In June 2021, a multi-institutional team led by Jonathan H. Whiteson, MD, an associate professor of rehabilitation medicine, published a white paper on the role of physiatry in COVID-19 inpatient rehabilitation in the journal PM&R.
Commissioned by the American Academy of Physical Medicine and Rehabilitation, the paper advised on topics including pandemic-related changes in care delivery; health and safety of providers and patients; training requirements for physiatrists redeployed to COVID-19 units; and workarounds for inpatient rehabilitation facilities. A section on lessons for the future stressed countering burnout, early engagement of physiatrists, mastering the continuum of care, and fostering resiliency.
“We’ve opened a window for dialogue that could enhance strategic planning throughout the healthcare system.”Jonathan H. Whiteson, MD
“The pandemic, for all its horrors, has created opportunities for improving care,” Dr. Whiteson says. “As physiatrists show their value in managing COVID patients and building collaborative processes with other specialties, we’ve opened a window for dialogue that could enhance strategic planning throughout the healthcare system.”

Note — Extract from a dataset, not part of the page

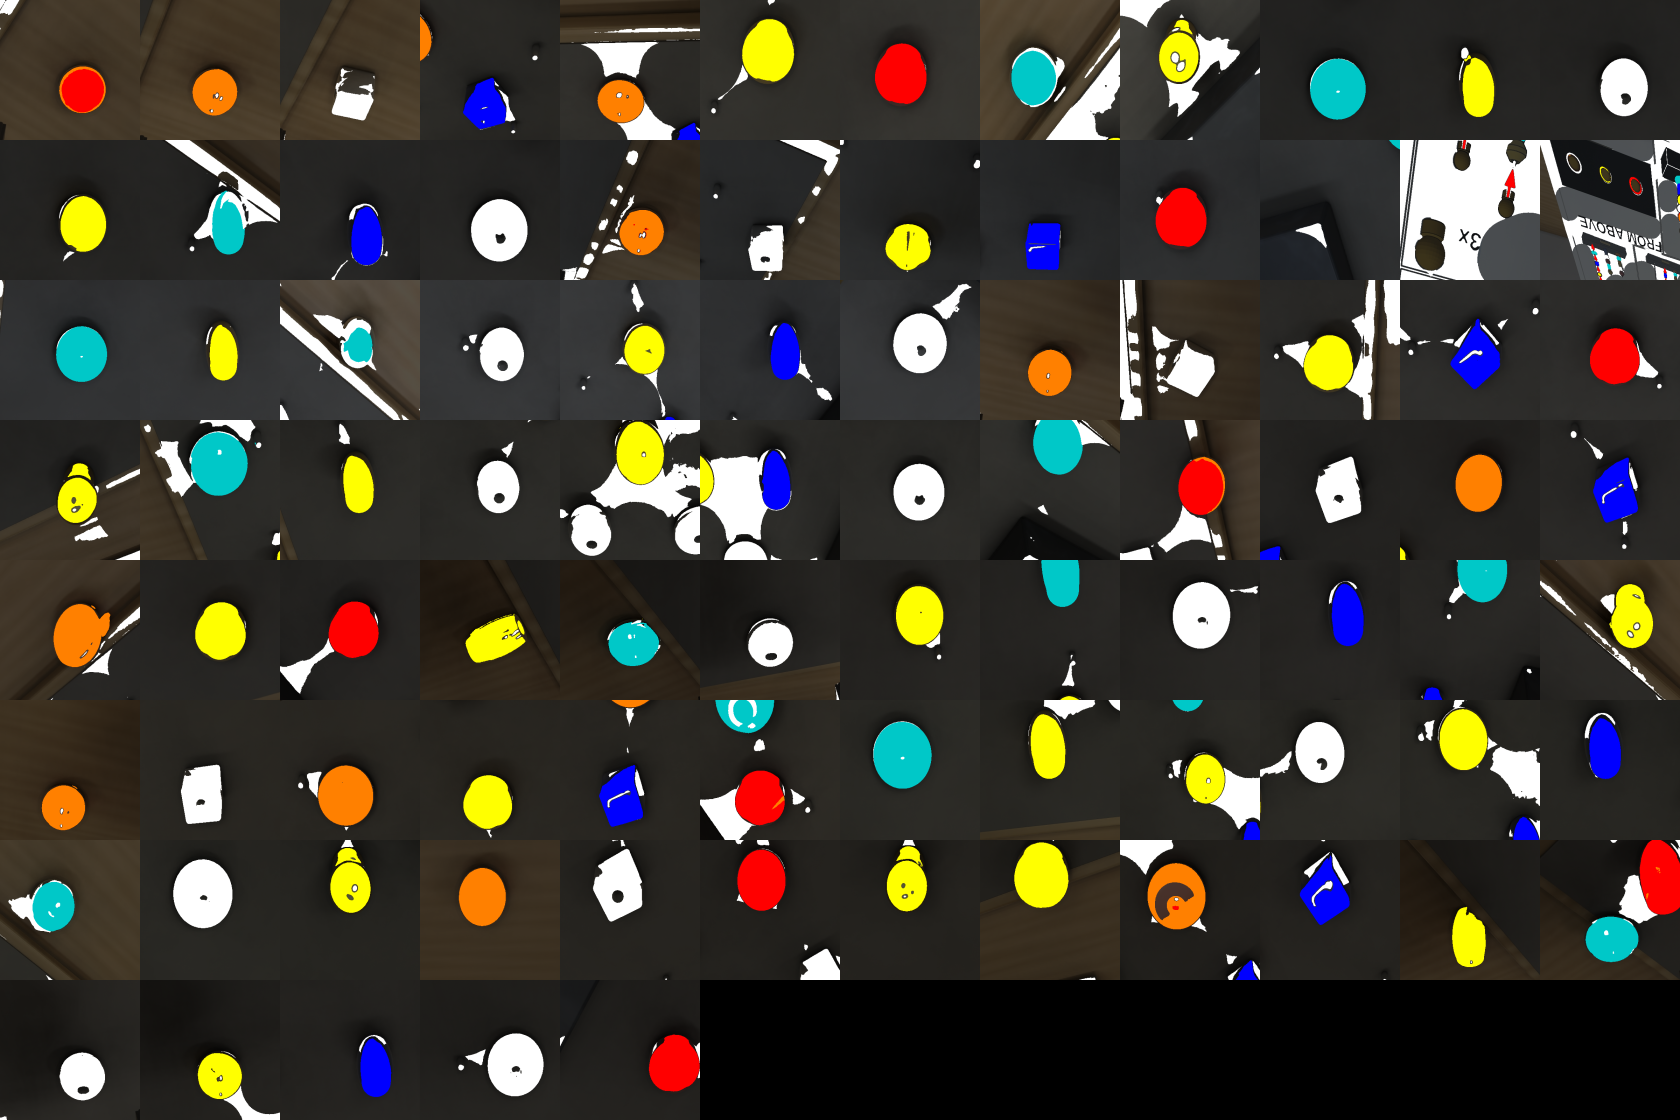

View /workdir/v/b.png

Providing Guidance for Treating PASC
Dr. Whiteson is also a leader of AAPM&R’s Multidisciplinary Post-Acute Sequelae of SARS-CoV-2 Infection (PASC) Collaborative, which brings together physiatrists with clinicians from other specialties—such as pulmonology, cardiology, and neurology—to develop guidance on best practices in rehabilitation for “long COVID” patients.
The collaborative is publishing a series of guidance statements in PM&R. The first statement, on the assessment and treatment of fatigue in PASC, was released in August 2021. Its recommendations included strategies for phased return to activity, energy conservation, therapeutic diet, and pharmacologic therapy.
“A key approach in all these areas is to encourage patients to follow the strategies independently,” Dr. Whiteson explains. “To optimize energy conservation, for example, patients should be educated in the ‘Four P’s’—Pacing, Prioritizing, Positioning, and Planning.”
Patients should also be advised on ways to resume work, the authors suggest, as long as it does not worsen symptoms or lead to significant post-exertional malaise. Possible accommodations include limiting hours, working from home, adjusting physical aspects of work activities, using mobility aids as necessary, and taking more breaks.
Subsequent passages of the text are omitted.